How bitter are wheat beers? I'm trying to make a ~1.050 Sierra Nevada Kellerweis clone. I have an ounce of Perle but I'm not sure how many IBU I should be going for, because I've never brewed a wheat beer.
 
BetterSense said:
I have heard that when you make all-grain wheat beers, you have to include about 20% barley to help convert the wheat.

If you make a wheat beer from extract, does that mean you also use 20% barley extract just to match?

Wheat is more powerful than barley malt. It has more conversion power than a hydrogen bomb.

You can use 100% extract. Barley is already in your extract.
 
I was told there is not enough enzyme to protein ratio in wheat to break everything down, thus you "have to" add some barley.

Do people really make all-grain beers with purely malted wheat and no barley?
 
I was told there is not enough enzyme to protein ratio in wheat to break everything down, thus you "have to" add some barley.

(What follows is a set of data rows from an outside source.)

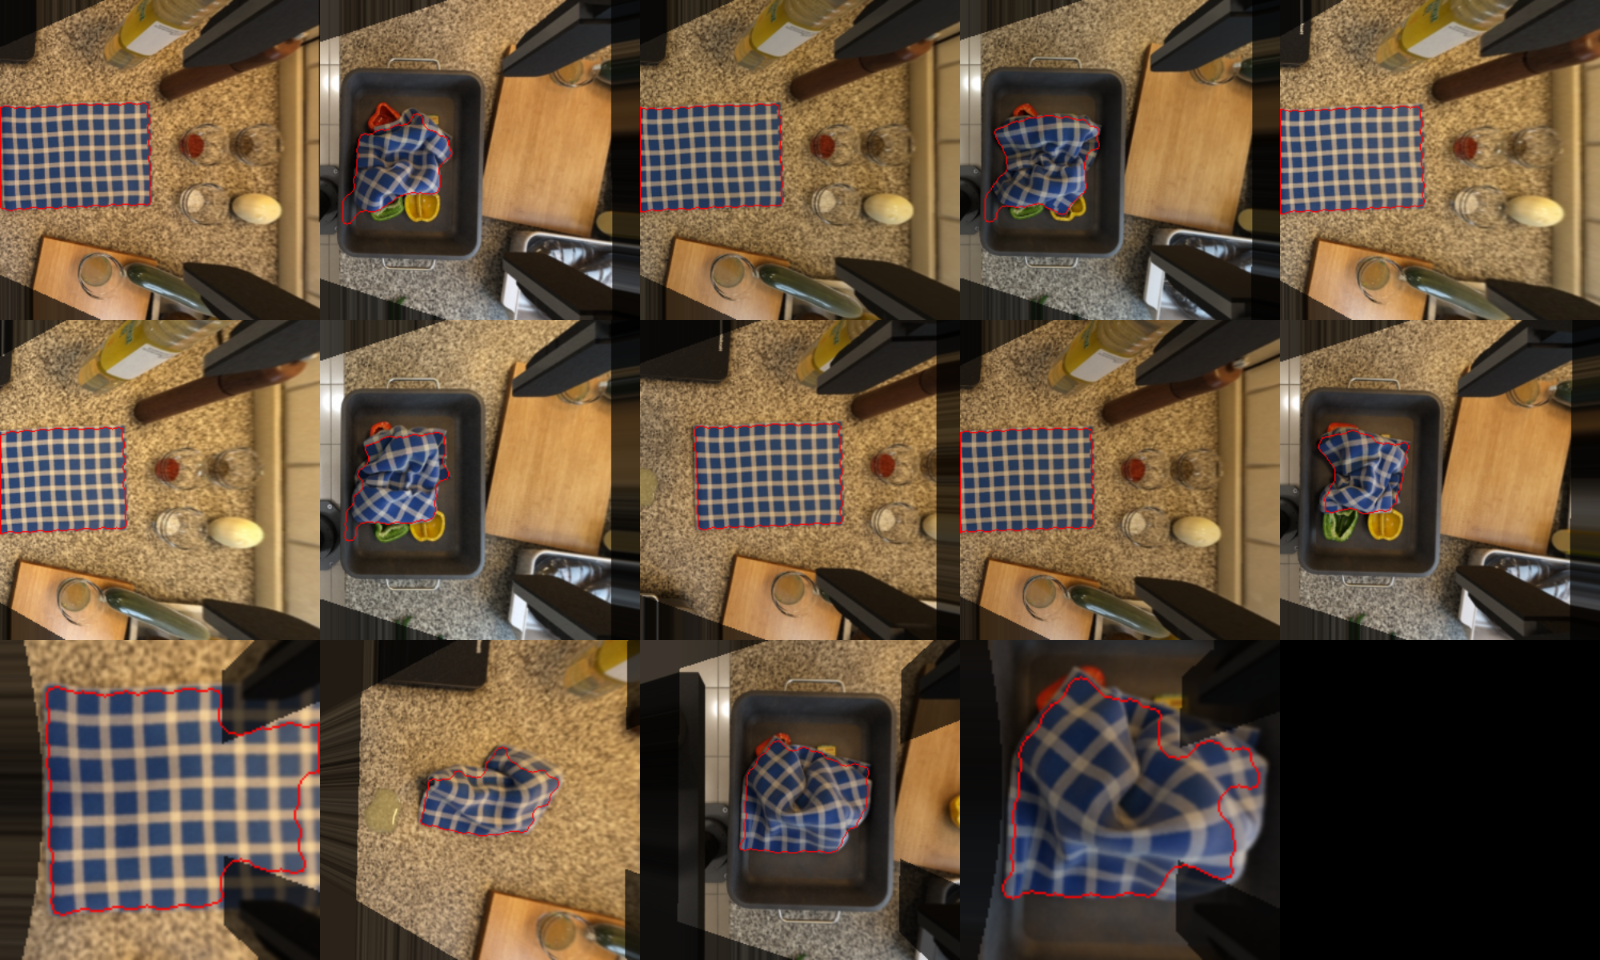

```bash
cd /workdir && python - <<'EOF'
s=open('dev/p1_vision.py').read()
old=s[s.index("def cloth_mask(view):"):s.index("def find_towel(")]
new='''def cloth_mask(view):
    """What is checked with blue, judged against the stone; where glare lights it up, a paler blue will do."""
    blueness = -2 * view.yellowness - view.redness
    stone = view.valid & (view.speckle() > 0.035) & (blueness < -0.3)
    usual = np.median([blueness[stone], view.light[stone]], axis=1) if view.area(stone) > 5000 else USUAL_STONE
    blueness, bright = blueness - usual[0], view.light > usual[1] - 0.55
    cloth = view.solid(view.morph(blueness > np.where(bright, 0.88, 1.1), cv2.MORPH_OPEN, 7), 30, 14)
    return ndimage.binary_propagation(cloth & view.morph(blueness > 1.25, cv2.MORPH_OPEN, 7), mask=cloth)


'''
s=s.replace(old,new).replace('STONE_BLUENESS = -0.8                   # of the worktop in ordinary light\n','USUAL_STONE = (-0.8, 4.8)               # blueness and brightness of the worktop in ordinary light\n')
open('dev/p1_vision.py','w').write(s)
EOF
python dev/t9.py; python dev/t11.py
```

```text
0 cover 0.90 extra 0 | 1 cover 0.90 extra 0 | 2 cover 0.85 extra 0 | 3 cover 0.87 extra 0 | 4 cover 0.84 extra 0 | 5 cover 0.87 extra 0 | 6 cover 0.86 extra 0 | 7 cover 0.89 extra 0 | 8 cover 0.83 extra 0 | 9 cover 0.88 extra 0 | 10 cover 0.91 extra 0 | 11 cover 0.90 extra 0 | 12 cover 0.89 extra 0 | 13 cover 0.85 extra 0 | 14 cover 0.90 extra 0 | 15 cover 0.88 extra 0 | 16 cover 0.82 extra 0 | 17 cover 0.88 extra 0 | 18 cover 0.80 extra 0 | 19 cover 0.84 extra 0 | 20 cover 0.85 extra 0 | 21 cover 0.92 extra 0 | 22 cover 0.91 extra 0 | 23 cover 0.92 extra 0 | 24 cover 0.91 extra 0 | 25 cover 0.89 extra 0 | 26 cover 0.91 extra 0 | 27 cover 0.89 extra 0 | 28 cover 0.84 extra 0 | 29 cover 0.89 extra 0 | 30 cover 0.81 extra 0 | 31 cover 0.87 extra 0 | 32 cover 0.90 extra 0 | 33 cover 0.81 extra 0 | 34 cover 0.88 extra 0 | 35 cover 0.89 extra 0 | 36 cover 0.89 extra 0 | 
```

Do people really make all-grain beers with purely malted wheat and no barley?

The problem with wheat isn't its lack of enzymatic power, is the lack of a husk that makes lautering and sparging impossible. The only way to do 100% wheat that I know of is to do brew-in-a-bag, where that isn't an issue. You could also do it with a ton of rice hulls, but then I don't know if you could call that 100% wheat.

It can be done. The folks at Basic Brewing have done both 100% wheat and 100% rye beers. I think they were doing it to do it, I don't think it'd taste very good, and it's certainly not a common practice. In my wheat beers, I usually go 55-60% wheat, the rest barley.
 
I brewed a gratzer a couple years ago and got hooked. It's 100% wheat. Modern wheat is so well modified it outperforms almost all barley. A really good wheat will out-convert six row barley. As Qhrumphf points out, lautering and sparging is rough so you either need a lot of rice hulls or BIAB. BIAB is way easier but it can be done with rice hulls.